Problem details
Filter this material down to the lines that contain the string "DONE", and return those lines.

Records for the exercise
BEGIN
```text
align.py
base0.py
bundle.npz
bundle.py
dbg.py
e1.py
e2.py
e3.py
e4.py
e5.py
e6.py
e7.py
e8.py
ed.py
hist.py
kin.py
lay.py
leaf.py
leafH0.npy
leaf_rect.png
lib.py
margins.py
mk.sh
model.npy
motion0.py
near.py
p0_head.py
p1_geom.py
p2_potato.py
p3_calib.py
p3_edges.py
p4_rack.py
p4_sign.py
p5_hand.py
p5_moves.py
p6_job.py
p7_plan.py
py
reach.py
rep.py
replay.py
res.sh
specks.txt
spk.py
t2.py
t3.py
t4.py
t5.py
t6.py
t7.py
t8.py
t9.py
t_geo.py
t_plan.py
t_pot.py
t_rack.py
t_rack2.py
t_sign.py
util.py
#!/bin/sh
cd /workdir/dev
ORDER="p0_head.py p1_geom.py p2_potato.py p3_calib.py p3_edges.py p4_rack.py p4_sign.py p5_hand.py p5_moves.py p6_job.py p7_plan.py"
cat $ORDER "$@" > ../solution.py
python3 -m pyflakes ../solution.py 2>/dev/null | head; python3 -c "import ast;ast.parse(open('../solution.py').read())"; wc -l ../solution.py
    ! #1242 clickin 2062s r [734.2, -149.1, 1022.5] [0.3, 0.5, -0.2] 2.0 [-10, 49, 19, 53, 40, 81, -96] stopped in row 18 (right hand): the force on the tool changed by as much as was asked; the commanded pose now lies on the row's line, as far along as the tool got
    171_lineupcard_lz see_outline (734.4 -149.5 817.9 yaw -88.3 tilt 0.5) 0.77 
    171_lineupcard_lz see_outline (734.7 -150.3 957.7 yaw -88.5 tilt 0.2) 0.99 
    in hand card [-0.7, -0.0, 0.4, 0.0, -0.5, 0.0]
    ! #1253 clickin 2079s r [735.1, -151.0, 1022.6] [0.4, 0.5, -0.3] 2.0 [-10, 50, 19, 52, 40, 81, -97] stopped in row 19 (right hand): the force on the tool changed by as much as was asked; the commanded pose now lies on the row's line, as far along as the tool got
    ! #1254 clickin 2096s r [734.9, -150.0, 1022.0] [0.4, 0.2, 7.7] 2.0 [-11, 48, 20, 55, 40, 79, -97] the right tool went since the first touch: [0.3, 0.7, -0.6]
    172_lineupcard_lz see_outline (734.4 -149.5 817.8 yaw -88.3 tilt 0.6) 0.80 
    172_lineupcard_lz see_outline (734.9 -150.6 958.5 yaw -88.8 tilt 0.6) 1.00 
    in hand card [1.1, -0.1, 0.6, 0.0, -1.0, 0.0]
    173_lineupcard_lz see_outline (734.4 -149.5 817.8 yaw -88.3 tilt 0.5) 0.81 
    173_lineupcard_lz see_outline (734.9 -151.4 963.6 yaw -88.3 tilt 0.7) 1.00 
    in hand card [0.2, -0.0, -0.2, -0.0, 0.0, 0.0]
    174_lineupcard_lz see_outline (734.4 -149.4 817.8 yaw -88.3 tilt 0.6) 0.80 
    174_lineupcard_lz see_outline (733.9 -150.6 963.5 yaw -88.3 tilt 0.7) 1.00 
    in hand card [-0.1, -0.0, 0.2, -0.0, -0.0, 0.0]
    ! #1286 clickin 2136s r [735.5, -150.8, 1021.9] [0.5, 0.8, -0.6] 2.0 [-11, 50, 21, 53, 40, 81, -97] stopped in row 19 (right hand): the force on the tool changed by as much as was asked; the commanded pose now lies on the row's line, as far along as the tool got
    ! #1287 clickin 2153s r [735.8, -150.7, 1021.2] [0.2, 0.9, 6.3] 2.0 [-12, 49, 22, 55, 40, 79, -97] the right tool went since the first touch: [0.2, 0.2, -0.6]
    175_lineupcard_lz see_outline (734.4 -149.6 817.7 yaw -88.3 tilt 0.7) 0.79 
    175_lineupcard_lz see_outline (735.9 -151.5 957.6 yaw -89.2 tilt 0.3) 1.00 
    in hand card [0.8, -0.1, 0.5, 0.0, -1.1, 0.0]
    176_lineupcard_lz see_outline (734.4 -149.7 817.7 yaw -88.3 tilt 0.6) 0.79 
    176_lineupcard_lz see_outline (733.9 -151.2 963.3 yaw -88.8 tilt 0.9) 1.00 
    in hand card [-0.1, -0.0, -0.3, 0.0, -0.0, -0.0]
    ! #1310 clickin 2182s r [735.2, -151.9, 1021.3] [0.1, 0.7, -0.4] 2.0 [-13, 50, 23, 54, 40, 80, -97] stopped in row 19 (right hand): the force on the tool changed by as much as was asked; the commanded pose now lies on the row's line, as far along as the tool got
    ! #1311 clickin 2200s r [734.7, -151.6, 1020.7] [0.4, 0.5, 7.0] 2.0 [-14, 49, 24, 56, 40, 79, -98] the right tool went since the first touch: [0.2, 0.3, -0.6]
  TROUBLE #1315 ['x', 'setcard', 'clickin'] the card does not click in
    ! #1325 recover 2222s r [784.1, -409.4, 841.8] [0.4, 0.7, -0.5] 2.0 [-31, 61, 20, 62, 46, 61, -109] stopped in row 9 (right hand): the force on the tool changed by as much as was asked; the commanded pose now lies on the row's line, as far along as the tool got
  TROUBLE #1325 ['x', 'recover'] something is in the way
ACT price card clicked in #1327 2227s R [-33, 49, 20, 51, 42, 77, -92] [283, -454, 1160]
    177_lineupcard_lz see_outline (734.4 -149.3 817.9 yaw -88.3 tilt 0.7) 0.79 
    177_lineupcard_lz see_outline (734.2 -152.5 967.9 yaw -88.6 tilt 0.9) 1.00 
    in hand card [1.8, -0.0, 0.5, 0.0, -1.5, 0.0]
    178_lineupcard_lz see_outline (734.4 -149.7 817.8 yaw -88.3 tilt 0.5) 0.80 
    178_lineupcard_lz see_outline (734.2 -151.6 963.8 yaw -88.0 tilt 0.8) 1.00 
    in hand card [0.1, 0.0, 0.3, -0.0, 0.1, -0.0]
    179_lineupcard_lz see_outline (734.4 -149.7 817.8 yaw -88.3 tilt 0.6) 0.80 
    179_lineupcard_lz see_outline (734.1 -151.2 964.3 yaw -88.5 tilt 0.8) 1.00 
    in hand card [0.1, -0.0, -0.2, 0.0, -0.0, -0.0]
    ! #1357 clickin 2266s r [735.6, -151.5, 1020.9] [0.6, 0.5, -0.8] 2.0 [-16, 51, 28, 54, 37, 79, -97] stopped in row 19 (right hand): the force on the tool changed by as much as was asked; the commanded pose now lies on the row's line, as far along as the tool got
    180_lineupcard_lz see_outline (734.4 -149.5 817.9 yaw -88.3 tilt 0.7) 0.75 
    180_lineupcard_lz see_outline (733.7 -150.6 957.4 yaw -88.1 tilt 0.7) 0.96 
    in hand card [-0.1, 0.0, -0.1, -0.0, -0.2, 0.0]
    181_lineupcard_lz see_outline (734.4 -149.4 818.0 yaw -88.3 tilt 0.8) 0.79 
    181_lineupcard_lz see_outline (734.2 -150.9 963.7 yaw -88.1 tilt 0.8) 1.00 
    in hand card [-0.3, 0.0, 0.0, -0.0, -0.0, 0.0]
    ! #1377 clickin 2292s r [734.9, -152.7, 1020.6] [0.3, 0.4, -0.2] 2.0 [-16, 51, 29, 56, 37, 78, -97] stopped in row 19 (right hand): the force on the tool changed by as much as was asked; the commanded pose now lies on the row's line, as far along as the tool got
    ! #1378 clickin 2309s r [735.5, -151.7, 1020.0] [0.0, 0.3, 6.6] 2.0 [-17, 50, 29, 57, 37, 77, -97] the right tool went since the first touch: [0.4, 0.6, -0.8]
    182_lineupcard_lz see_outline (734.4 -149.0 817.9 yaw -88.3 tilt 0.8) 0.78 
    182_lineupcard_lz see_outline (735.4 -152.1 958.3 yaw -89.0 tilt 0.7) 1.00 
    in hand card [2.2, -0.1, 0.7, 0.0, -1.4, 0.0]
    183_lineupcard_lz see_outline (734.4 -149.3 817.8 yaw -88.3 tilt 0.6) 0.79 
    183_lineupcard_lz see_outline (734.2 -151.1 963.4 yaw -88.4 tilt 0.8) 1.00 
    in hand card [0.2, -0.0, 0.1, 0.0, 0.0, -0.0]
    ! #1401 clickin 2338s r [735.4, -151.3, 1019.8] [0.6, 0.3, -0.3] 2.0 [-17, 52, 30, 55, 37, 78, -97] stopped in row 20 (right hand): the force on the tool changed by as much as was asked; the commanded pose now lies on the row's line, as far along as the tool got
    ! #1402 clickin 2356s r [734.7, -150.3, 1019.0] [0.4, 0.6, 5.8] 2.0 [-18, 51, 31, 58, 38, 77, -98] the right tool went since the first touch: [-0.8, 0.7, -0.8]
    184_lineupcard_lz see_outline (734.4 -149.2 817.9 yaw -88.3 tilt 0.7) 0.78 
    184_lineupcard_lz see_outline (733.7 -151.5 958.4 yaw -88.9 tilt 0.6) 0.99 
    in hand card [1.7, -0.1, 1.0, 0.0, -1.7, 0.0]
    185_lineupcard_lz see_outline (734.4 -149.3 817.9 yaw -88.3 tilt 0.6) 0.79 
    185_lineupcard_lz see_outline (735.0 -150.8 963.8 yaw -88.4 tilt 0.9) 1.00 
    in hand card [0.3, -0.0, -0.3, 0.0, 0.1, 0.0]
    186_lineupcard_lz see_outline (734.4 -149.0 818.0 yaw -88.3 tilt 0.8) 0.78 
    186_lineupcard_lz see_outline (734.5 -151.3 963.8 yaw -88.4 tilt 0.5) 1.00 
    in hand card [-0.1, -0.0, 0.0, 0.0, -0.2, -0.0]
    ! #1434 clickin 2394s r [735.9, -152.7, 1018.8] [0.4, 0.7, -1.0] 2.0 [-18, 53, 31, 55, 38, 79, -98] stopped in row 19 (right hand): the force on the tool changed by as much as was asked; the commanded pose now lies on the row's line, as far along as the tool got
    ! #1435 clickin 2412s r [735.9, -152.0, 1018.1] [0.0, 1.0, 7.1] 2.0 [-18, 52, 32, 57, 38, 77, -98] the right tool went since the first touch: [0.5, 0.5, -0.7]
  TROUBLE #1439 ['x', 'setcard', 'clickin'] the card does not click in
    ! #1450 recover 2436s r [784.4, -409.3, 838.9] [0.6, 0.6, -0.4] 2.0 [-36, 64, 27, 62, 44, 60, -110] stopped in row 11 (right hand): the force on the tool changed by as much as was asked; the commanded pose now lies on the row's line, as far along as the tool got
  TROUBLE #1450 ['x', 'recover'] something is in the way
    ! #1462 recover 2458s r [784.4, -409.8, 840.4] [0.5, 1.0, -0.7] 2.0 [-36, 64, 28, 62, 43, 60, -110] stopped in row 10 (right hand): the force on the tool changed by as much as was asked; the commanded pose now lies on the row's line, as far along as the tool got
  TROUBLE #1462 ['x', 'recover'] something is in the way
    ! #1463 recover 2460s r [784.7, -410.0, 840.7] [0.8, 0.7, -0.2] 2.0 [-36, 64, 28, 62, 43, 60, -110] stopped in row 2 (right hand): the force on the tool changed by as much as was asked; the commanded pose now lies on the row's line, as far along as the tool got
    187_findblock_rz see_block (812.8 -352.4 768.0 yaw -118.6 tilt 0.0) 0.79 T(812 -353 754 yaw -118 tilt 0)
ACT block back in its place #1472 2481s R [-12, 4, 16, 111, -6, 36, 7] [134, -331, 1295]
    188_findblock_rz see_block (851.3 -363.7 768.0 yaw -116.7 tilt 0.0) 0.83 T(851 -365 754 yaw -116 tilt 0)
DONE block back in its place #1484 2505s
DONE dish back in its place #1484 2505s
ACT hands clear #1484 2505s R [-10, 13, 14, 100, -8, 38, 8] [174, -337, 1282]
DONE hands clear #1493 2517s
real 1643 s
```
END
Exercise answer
DONE block back in its place #1484 2505s
DONE dish back in its place #1484 2505s
DONE hands clear #1493 2517s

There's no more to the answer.